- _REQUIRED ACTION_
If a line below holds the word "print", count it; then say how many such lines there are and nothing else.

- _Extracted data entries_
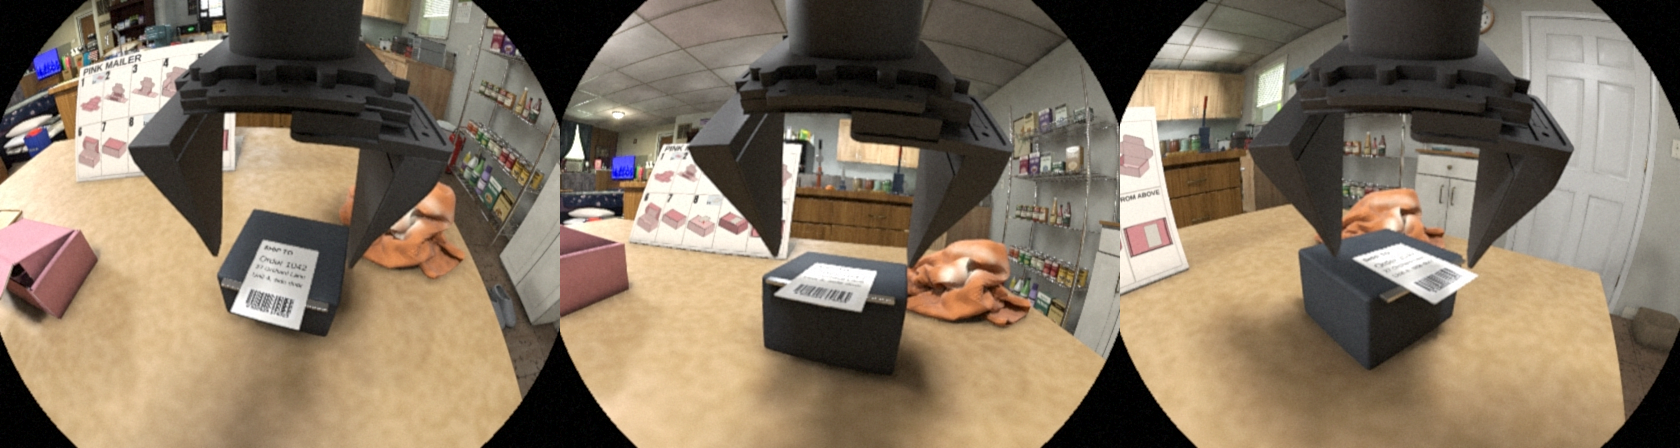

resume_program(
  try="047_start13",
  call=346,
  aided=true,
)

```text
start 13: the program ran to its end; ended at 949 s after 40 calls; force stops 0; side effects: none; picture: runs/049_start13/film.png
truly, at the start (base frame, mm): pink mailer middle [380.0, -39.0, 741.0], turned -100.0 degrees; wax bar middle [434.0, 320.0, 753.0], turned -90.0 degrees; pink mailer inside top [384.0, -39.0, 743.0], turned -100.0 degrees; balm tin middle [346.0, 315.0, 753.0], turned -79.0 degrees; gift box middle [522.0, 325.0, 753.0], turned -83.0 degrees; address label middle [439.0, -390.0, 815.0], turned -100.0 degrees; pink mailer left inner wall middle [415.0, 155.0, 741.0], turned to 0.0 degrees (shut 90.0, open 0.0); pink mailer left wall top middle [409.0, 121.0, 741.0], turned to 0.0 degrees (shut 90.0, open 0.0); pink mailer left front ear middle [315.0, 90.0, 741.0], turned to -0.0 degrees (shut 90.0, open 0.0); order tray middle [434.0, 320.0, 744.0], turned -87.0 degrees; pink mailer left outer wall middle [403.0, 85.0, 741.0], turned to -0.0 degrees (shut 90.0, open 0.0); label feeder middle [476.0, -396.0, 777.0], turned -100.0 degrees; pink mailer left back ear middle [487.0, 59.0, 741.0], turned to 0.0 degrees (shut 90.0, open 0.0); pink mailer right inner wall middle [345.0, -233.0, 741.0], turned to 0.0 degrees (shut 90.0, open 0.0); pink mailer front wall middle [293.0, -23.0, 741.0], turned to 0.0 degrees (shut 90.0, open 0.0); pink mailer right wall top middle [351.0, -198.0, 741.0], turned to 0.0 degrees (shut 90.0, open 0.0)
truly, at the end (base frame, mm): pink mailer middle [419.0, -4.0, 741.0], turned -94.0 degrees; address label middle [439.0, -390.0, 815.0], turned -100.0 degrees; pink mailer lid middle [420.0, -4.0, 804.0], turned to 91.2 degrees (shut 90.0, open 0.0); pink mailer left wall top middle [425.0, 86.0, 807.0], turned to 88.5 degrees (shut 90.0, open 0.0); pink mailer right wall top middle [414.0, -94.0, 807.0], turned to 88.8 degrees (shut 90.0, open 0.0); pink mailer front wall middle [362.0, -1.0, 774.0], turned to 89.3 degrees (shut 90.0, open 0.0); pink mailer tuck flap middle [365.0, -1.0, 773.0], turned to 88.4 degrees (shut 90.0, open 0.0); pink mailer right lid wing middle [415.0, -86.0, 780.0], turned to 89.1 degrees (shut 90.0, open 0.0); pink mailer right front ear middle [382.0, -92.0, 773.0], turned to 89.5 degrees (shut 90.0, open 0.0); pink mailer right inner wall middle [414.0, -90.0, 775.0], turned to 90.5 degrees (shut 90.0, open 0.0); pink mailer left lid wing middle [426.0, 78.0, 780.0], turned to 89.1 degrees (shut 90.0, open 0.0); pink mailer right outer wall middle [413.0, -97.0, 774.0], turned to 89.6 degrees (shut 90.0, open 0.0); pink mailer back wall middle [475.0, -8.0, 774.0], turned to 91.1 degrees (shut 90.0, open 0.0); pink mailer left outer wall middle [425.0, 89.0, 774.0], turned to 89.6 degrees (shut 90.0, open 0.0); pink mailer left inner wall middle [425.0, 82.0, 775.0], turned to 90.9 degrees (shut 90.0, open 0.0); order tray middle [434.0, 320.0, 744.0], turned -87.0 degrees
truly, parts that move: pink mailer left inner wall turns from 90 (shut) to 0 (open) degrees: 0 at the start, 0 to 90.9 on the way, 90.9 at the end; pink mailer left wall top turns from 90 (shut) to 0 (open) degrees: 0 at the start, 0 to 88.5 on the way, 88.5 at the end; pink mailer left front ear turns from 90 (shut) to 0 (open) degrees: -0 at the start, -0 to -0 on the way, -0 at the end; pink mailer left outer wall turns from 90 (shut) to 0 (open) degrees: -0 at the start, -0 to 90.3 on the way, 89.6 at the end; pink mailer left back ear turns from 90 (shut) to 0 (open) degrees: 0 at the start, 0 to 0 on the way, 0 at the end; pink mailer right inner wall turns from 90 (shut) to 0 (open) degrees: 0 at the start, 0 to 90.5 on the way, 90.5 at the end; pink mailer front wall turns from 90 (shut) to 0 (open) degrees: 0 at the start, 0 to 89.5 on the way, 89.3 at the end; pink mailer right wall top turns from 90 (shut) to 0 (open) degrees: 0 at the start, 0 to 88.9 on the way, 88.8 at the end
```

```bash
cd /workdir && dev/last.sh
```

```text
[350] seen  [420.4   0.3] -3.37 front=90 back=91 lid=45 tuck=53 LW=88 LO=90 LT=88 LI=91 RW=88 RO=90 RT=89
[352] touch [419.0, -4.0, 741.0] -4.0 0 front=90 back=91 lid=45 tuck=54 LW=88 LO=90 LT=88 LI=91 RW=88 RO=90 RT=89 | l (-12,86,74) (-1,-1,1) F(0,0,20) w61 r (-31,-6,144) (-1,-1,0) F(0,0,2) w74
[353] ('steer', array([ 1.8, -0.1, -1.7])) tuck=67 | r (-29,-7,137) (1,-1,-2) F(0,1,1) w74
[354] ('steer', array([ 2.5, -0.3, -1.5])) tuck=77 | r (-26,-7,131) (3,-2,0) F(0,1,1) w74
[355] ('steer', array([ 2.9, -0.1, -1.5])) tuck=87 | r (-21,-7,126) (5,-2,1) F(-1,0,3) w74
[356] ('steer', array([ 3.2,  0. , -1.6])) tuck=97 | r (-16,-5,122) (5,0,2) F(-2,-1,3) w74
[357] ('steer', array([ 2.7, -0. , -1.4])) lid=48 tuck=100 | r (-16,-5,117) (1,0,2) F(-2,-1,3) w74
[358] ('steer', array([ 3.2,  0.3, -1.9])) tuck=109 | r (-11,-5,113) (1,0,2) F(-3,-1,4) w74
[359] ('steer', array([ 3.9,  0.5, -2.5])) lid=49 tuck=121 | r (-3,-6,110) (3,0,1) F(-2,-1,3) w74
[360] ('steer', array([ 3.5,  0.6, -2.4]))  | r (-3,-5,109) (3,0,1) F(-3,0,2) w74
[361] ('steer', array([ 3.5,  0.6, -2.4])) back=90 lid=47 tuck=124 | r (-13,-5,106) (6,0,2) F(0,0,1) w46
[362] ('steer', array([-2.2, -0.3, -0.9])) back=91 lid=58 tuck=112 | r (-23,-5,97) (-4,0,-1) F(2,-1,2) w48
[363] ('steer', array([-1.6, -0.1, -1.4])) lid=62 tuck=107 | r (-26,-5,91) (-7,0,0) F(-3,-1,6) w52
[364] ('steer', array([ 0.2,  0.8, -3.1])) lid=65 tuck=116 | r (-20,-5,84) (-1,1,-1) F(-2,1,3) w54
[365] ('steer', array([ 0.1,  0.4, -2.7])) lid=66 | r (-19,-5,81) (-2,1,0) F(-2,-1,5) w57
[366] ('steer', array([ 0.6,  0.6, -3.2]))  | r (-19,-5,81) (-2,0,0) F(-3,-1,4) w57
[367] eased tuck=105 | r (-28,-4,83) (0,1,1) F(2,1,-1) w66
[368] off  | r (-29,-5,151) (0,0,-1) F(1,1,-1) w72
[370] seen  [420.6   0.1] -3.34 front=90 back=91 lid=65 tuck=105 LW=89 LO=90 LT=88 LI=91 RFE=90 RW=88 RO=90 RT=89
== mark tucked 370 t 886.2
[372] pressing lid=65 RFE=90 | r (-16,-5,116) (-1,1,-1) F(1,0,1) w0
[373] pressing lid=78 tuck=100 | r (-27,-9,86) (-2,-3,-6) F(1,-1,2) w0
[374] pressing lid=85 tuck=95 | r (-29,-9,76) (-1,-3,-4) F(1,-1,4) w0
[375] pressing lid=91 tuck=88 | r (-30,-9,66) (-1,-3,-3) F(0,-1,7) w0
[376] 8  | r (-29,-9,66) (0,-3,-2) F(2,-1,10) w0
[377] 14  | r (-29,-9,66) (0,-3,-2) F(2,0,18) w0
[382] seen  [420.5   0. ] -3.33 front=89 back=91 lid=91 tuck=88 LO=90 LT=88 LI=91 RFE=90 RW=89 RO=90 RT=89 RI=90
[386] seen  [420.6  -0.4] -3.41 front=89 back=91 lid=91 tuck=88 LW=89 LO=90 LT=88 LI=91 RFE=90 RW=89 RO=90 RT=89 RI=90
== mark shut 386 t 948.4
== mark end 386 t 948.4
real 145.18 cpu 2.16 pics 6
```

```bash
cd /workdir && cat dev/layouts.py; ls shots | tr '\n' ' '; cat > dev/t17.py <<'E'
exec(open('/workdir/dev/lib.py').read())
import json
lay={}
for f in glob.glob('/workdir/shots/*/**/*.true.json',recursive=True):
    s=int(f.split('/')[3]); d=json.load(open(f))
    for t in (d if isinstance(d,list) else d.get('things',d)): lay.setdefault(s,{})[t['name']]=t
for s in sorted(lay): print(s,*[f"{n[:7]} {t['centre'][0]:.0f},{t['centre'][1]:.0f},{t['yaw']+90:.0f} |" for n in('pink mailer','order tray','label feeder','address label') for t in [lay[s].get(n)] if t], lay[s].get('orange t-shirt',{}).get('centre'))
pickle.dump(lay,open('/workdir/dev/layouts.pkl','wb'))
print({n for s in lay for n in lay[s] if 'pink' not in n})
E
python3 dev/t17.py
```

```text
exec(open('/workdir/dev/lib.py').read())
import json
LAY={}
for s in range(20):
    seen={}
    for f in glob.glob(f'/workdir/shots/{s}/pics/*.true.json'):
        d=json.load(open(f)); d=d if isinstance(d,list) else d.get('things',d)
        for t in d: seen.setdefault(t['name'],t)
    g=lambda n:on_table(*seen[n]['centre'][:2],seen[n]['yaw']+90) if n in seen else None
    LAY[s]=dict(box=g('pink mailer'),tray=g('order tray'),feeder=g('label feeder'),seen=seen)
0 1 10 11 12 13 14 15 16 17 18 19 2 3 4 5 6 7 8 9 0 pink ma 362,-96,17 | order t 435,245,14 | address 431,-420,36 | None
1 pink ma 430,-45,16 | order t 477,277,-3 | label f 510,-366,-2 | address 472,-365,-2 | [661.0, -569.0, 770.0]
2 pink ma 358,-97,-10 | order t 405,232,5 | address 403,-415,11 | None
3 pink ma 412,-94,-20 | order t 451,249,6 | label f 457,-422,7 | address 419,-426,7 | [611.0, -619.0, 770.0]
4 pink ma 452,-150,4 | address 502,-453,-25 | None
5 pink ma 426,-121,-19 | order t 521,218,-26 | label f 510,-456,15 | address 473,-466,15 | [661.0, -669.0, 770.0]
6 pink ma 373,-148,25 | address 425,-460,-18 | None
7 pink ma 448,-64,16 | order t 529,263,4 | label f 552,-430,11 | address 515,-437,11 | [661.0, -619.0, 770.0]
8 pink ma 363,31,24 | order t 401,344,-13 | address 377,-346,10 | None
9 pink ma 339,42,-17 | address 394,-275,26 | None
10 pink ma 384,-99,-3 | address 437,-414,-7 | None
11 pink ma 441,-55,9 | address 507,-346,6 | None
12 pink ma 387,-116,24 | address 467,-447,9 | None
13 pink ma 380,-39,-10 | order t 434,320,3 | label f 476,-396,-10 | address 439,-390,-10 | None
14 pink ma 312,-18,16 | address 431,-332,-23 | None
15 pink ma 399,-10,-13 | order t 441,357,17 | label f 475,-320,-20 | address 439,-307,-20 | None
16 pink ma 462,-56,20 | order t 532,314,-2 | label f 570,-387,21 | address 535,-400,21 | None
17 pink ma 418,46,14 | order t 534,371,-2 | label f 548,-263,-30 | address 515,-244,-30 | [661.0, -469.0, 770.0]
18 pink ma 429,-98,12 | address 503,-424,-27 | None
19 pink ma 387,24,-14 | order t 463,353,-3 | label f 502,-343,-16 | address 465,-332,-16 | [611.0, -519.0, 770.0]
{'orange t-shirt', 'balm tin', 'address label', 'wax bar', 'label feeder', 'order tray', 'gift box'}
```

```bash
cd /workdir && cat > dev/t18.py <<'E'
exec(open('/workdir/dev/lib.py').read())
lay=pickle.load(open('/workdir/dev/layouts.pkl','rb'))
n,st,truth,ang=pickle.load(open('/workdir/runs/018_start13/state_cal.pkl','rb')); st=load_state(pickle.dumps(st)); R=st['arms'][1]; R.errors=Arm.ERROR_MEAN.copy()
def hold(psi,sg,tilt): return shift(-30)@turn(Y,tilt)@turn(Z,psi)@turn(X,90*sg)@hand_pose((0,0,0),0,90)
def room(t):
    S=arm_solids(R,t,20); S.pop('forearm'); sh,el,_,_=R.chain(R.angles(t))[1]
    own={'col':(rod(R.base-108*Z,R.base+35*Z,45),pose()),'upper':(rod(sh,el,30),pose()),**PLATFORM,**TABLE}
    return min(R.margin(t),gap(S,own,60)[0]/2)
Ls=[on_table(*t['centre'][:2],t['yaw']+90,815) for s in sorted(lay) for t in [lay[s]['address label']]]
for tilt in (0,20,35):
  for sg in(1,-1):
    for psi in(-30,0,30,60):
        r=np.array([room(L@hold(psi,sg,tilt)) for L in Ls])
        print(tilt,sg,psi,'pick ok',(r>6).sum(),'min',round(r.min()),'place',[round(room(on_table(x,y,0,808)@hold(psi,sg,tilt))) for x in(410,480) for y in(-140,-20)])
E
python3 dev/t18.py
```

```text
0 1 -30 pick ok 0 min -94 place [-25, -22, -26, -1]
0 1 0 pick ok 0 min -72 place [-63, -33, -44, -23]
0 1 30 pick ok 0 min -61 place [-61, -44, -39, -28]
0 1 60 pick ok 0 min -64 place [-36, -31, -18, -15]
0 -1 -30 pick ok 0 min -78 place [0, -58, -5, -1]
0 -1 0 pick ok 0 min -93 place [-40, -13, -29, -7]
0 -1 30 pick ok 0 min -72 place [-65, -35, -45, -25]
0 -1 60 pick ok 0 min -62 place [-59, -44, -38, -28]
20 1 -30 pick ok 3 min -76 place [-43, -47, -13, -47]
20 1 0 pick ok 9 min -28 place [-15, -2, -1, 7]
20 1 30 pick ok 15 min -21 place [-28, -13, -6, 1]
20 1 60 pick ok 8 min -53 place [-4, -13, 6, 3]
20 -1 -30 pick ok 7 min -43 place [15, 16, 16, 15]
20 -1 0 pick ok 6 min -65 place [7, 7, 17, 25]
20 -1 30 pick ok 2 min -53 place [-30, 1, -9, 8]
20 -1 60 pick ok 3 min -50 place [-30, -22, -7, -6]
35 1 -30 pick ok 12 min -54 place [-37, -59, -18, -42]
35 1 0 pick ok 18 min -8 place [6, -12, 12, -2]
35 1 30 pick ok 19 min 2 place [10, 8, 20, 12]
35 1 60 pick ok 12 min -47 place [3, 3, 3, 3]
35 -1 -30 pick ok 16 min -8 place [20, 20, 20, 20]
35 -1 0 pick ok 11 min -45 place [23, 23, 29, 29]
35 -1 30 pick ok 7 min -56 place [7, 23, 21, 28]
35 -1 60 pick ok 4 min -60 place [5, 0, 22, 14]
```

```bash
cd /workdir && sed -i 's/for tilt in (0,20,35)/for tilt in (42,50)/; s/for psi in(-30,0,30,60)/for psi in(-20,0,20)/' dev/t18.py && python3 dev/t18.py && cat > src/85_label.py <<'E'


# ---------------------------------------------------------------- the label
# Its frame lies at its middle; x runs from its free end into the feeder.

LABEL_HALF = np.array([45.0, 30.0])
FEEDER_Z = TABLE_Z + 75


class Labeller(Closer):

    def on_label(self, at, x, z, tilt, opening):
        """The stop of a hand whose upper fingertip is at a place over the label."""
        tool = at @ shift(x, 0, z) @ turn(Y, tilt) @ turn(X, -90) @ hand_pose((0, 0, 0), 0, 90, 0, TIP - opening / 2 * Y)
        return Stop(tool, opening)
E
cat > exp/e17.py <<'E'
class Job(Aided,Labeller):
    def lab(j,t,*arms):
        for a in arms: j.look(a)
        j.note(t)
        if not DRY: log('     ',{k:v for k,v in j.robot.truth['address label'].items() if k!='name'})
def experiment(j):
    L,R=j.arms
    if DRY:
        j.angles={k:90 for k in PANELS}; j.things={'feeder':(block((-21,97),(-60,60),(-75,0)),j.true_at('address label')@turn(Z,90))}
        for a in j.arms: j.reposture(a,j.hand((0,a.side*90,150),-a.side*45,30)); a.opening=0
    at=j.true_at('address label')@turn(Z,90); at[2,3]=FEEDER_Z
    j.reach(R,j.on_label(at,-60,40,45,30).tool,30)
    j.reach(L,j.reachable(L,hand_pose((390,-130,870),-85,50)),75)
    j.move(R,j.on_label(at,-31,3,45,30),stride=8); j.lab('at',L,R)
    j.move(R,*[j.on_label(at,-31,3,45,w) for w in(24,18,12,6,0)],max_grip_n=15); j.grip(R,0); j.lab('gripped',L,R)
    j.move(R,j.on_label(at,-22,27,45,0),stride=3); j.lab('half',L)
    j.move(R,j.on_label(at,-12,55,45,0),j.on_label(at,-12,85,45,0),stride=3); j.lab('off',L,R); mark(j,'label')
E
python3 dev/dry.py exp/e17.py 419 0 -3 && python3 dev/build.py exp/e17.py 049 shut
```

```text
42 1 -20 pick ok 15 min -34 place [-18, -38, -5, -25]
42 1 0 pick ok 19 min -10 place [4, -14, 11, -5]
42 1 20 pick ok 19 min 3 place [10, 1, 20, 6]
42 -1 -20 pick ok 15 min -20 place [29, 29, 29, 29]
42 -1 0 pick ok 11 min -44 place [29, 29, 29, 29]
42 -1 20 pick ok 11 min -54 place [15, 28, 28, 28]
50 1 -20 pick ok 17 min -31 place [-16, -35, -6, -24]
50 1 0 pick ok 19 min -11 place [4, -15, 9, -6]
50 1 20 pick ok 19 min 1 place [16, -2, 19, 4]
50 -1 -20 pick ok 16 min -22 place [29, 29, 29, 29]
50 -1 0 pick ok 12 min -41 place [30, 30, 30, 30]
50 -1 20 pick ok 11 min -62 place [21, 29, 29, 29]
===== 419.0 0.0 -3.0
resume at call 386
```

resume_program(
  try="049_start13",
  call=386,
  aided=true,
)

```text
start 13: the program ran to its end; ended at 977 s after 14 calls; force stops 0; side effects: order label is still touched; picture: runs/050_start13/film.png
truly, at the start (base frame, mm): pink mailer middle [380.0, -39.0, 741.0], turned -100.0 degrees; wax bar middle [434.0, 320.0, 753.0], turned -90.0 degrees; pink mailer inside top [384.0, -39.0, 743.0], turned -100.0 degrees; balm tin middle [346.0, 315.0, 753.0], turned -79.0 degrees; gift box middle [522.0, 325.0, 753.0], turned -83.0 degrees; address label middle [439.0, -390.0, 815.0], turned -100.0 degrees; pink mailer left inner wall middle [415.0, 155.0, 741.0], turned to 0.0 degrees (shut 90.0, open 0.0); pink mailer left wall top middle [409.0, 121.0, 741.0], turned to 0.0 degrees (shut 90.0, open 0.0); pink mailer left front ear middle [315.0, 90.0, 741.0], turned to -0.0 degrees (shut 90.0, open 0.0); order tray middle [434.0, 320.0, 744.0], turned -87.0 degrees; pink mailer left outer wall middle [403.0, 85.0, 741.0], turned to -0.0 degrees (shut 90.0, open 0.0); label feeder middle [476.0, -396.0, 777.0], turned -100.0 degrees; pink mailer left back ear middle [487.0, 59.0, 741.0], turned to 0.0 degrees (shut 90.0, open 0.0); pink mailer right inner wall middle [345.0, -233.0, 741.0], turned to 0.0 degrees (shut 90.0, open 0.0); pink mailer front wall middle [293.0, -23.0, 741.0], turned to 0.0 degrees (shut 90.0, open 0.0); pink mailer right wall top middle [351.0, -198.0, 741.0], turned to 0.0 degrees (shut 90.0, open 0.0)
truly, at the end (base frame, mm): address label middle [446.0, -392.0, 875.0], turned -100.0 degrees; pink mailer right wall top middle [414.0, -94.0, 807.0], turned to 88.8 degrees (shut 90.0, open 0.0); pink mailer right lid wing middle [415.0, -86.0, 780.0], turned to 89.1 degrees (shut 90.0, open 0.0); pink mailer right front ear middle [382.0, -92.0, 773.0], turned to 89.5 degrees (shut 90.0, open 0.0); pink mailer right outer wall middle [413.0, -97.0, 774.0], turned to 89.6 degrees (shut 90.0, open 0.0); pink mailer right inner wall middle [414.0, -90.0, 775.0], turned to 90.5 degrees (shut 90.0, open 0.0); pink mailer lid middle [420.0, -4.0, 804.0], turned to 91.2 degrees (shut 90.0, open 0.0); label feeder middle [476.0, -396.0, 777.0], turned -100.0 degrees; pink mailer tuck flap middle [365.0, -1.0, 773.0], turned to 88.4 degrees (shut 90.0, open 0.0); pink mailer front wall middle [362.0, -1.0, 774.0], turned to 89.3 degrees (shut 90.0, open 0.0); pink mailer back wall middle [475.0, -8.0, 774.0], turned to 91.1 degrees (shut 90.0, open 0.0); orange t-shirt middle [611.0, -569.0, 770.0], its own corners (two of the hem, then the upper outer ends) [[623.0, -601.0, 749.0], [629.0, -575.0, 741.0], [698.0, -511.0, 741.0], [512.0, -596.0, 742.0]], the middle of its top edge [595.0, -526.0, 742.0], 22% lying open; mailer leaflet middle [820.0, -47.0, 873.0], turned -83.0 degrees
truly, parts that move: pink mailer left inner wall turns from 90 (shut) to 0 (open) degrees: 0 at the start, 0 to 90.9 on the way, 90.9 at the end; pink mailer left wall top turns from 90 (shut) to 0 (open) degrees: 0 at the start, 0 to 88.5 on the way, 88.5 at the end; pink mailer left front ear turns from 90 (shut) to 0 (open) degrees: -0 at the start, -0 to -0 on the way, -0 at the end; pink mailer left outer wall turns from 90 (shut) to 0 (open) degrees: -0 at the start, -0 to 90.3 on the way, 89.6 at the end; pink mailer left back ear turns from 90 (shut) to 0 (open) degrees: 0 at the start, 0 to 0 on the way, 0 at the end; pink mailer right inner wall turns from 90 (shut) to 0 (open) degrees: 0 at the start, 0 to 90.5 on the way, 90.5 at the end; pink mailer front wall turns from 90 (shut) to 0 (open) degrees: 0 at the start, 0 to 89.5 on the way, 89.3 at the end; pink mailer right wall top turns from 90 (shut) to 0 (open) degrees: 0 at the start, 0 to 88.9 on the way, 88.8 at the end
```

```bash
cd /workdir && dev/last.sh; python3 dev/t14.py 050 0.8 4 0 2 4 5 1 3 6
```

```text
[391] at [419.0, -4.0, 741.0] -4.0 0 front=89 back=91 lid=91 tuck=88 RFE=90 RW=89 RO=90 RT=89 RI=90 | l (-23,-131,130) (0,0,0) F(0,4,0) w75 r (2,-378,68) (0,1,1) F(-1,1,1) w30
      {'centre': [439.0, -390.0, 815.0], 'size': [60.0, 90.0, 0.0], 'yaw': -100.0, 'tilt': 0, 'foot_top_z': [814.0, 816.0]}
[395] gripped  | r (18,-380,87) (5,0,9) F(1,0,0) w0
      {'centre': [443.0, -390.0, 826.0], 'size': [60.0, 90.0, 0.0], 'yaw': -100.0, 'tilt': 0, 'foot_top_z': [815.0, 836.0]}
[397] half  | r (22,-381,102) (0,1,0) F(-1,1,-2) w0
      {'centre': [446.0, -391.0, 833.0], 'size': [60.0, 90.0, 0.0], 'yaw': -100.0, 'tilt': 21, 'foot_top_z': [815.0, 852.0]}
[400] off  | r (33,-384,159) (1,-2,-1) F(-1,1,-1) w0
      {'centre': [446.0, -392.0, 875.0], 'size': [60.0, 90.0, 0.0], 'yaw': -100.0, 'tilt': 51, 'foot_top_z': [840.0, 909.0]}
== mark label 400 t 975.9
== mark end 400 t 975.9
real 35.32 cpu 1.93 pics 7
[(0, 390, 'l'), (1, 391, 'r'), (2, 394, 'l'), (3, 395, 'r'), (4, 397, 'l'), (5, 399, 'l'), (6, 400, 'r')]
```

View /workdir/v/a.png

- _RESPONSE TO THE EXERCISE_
3